Entrepreneurs often become consumed by their work and company, and lose sight of who they are, and the possibilities surrounding them. This talk will teach you how you the power, and surprising work benefits from taking time off.

Memorable Quotes:

“I run a design studio in New York. Every seven years, I close it for one year to pursue some little experiments, things that are always difficult to accomplish during the regular working year. In that year, we are not available for any of our clients. We are totally closed. And as you can imagine, it is a lovely and very energetic time.”

“I’ve found that finding out about what I’m going to like in the future,my very best way is to talk to people who have actually done it much better than myself envisioning it.”

25. Ernesto Sirolli: Want to Help Someone? Shut Up and Listen

Ernesto Sirolli, an authority in the world of sustainable economic development, and talks about the mistakes we make in our approach with economic development in other countries, particularly Africa.
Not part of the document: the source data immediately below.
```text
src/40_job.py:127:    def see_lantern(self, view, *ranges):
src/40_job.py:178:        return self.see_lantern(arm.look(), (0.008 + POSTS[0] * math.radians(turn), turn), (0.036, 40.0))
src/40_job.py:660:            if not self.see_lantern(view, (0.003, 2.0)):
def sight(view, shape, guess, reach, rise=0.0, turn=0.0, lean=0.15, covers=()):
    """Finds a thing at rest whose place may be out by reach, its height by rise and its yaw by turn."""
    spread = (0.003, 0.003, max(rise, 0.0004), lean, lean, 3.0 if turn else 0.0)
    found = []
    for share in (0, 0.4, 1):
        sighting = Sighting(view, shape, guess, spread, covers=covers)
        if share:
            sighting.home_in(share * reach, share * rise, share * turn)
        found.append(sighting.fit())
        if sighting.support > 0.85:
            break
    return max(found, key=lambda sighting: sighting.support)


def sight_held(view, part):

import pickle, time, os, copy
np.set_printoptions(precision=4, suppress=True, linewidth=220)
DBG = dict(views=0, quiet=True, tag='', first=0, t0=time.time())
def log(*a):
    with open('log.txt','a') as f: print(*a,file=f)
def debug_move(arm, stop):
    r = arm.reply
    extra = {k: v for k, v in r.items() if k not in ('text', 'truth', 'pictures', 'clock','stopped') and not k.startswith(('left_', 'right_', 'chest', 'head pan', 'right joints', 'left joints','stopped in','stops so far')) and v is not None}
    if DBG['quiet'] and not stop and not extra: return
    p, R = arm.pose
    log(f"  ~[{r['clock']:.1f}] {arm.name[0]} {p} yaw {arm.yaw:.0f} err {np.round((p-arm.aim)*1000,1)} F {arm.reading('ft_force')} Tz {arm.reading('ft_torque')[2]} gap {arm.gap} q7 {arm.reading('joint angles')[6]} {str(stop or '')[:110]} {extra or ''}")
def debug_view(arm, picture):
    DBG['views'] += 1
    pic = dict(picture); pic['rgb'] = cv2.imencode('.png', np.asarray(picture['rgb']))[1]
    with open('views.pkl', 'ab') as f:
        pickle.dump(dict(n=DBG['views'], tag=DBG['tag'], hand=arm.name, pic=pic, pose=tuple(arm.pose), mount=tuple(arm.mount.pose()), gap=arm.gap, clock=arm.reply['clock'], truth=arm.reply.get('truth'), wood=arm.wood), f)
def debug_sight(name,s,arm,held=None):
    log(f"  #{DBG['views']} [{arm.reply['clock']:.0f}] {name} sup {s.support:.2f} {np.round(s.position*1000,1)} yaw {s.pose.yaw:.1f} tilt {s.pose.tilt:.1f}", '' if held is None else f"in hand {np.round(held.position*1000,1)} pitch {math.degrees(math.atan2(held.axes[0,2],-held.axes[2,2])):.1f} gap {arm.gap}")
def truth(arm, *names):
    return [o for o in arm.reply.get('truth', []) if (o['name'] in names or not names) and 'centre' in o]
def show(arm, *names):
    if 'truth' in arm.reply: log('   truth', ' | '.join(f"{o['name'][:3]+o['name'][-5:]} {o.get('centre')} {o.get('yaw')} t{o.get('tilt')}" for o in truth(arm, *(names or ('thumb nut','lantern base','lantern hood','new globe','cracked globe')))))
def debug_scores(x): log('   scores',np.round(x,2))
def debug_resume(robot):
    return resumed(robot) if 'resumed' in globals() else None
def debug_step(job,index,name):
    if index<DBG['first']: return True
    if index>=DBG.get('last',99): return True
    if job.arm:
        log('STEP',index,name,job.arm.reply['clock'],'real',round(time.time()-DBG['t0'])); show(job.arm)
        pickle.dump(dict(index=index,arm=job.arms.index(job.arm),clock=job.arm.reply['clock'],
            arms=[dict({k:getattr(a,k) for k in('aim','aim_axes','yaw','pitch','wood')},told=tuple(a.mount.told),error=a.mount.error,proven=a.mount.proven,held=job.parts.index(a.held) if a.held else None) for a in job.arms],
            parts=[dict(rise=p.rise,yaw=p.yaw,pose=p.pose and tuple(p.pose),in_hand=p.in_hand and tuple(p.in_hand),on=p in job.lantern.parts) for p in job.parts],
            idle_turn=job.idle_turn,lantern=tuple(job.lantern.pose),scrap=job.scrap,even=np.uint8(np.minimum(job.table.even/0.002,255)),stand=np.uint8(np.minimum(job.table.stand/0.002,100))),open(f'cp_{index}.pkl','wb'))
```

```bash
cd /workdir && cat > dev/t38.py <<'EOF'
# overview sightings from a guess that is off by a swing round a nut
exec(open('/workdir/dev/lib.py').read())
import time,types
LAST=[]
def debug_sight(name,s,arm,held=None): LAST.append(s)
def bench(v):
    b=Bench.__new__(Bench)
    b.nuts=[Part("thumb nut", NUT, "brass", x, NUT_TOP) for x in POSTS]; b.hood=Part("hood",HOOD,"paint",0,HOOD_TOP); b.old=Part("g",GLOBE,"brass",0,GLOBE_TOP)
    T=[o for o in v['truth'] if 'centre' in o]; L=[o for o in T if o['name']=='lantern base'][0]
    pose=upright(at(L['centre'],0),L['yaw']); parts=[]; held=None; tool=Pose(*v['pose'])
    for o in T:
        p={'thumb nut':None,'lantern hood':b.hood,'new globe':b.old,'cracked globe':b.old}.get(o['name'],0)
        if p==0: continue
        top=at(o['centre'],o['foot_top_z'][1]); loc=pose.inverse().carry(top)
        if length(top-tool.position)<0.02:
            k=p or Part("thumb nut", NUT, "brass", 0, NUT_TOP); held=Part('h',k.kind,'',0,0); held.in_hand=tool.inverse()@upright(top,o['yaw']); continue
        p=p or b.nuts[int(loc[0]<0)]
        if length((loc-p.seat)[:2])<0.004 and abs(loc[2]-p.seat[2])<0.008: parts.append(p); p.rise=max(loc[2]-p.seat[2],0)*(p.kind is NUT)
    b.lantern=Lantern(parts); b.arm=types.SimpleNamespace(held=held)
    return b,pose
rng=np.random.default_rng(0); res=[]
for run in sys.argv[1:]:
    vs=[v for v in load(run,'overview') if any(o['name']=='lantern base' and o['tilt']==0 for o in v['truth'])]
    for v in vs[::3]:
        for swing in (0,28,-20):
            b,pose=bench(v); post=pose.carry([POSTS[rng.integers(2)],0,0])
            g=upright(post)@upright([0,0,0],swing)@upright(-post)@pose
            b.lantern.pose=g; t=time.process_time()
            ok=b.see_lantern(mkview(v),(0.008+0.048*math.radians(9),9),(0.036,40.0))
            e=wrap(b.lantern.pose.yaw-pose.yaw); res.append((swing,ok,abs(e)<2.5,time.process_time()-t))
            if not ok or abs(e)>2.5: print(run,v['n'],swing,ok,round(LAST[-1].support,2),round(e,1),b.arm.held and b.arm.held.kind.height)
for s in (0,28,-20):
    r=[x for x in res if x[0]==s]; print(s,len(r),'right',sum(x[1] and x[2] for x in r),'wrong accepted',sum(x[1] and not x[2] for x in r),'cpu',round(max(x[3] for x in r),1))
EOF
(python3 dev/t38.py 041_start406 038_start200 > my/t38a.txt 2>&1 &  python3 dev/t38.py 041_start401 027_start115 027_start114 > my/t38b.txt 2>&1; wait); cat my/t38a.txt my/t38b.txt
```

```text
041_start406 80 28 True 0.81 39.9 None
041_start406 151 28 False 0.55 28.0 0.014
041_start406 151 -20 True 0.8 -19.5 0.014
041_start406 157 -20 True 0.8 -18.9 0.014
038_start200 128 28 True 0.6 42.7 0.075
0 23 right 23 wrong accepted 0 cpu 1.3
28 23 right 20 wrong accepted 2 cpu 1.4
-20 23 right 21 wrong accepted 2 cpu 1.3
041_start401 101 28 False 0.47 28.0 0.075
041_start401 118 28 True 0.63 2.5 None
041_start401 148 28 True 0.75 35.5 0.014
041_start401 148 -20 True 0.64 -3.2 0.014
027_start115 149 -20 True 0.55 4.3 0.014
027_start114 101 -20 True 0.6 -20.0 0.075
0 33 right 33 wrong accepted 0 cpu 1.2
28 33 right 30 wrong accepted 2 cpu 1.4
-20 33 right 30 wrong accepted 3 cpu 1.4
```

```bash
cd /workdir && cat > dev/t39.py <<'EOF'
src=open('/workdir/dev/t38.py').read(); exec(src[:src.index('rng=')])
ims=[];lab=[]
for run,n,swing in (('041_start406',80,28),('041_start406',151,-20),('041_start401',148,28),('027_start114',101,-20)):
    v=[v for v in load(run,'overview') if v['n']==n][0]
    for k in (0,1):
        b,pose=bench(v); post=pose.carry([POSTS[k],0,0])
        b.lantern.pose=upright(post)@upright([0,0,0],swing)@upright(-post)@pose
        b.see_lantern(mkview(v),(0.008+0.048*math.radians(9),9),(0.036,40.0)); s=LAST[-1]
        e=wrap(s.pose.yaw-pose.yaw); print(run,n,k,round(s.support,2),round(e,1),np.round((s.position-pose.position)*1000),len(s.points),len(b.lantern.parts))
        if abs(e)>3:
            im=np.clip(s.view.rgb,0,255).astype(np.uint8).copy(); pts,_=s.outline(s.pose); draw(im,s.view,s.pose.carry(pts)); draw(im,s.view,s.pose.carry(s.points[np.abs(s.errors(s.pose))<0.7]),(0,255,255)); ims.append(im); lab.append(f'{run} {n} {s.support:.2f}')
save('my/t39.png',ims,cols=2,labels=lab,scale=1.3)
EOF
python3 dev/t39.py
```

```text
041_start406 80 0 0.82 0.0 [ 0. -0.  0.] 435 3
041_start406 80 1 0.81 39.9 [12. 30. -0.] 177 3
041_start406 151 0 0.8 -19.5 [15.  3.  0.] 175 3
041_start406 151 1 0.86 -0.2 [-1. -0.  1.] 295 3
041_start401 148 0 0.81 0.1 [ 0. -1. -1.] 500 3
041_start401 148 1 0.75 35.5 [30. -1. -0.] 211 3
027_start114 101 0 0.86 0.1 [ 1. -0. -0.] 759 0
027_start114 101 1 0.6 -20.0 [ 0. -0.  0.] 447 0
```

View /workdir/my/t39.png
He sheds light onto the right ways to approach economic development, and how he believes it will be the entrepreneurs that will create the sustainability of the future.

Finally, he teaches the tricks to working successfully with entrepreneurs and sheds light on key lessons for businesses.

Why entrepreneurs should watch this talk:

This talk will make you rethink economic development, and gives you incredible lessons on how you as an entrepreneur can impact future development.

Memorable Quotes:

“We Western people are imperialist, colonialist missionaries, and there are only two ways we deal with people: We either patronize them, or we are paternalistic.”

“I was given a slap in the face reading a book, “Small is Beautiful,” written by Schumacher, who said, above all in economic development, if people do not wish to be helped, leave them alone. This should be the first principle of aid. The first principle of aid is respect.”

“…this is what Peter Drucker says: “Planning is actually incompatible with an entrepreneurial society and economy.” Planning is the kiss of death of entrepreneurship.”